Die Integration von wiederverwendeten Bauteilen wird architektonisch sauber umgesetzt, und es werden glaubwürdige Bezugsquellen angegeben. Etwas vermisst werden in diesem Bereich innovative Vorschläge. Die Eindeckung des Hallendachs mit Wellblechen aus dem Hagenholz ist pragmatisch, jedoch wäre hier eine ökologisch wertvollere Fläche mit einer Begrünung oder mit Photovoltaik-Modulen zwingend. Die Organisation auf minimalen Flächen lässt unterdurchschnittliche Erstellungskosten erwarten. Der Vorschlag der Verfasserinnen überzeugt durch eine einfache, aber äusserst klare städtebauliche Setzung und ein klares Funktionsschema mit minimalem architektonischem Aufwand.

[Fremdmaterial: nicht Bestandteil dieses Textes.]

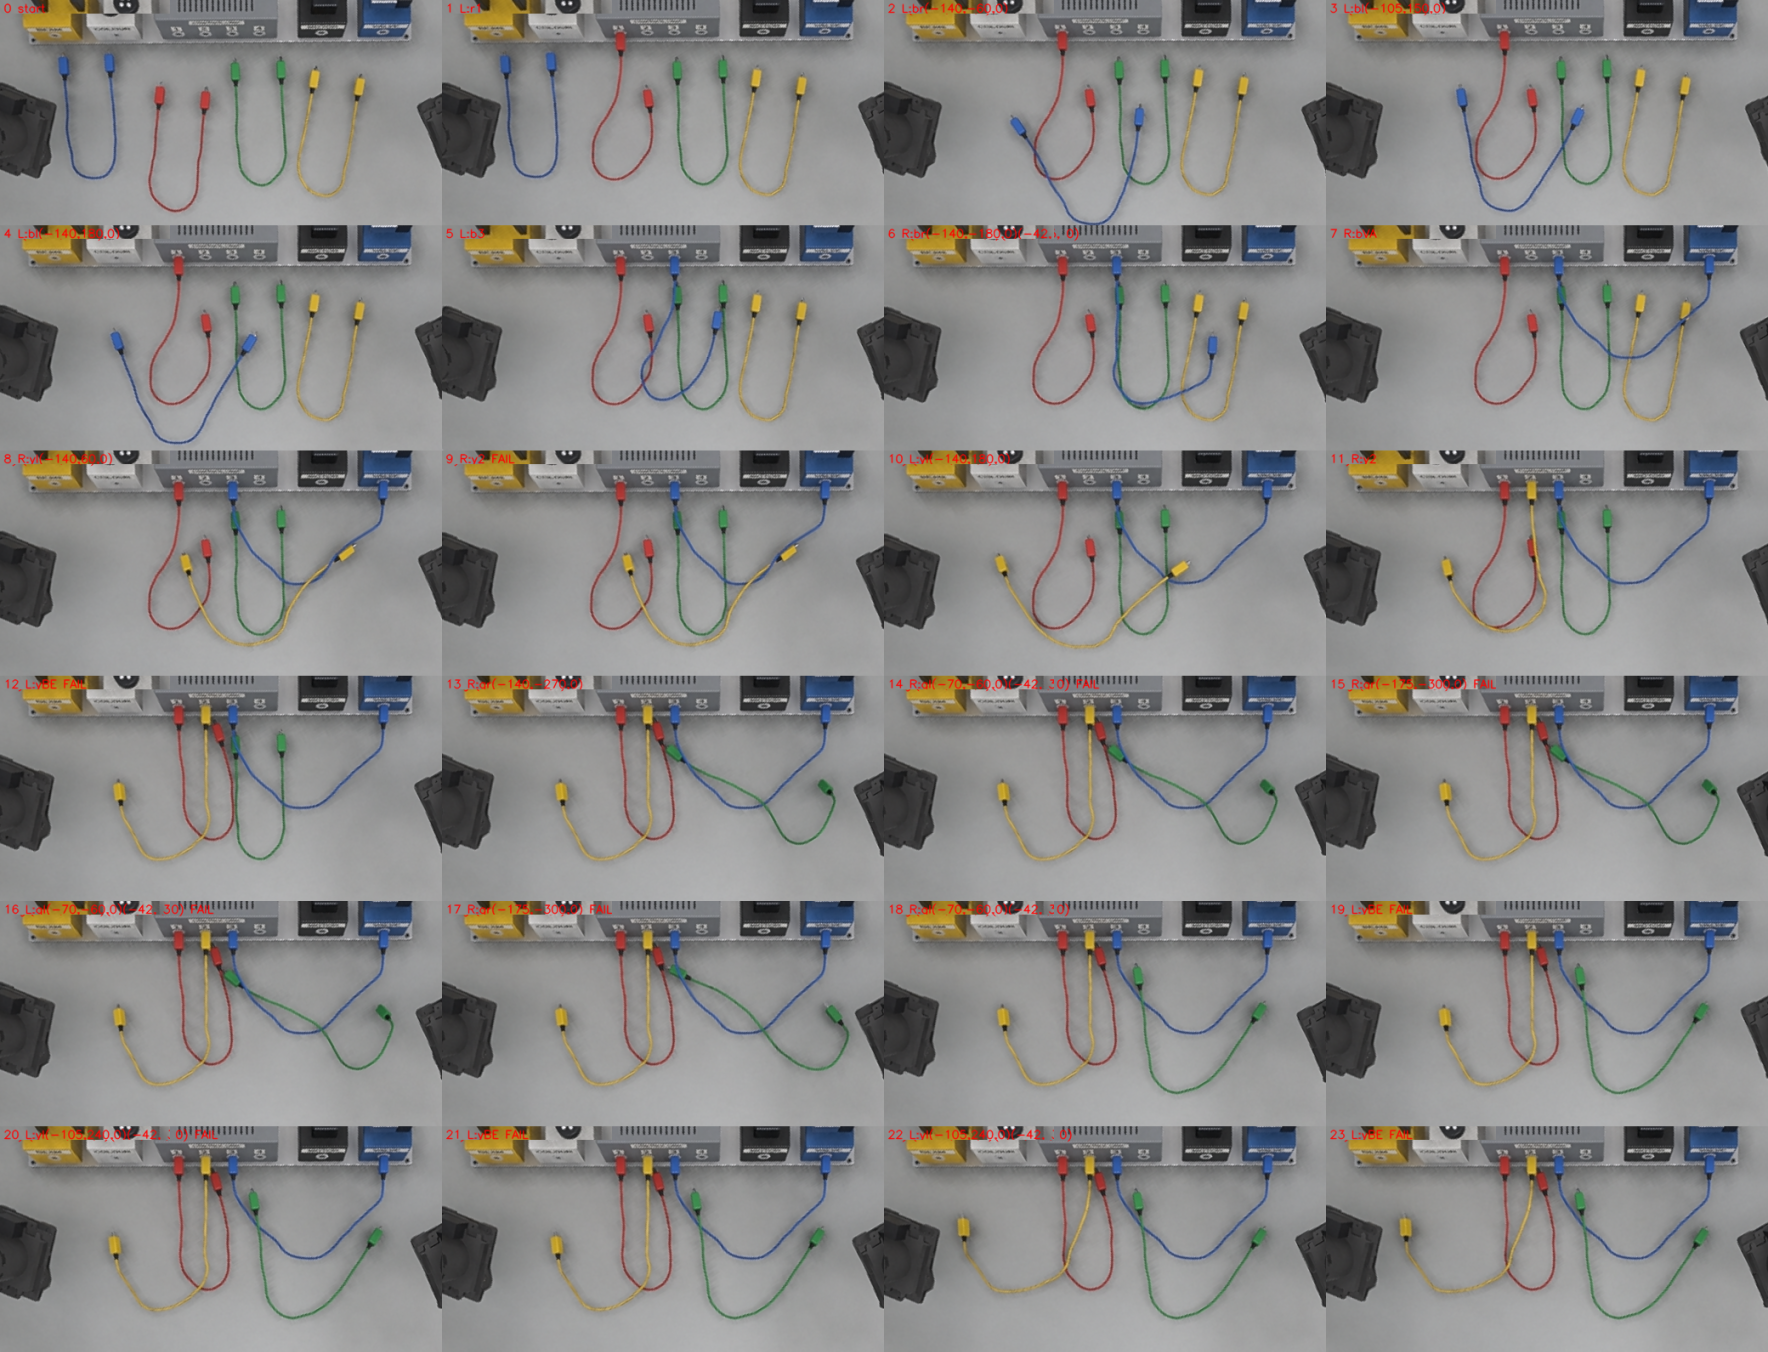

Die maximale Trennung der Baukörper erfordert aber längere Wege und ist daher betrieblich nicht überzeugend.
PUNKT + LINIE stellt die Vereinbarkeit einer durchaus eleganten Architektur auch mit der Verwendung von wiederverwendeten Bauteilen exemplarisch dar, insgesamt bleibt das Projekt allerdings etwas zu aufgeräumt und es gelingt ihm nicht, die erwünschte Zeichenhaftigkeit für die neue Anlage zu transportieren.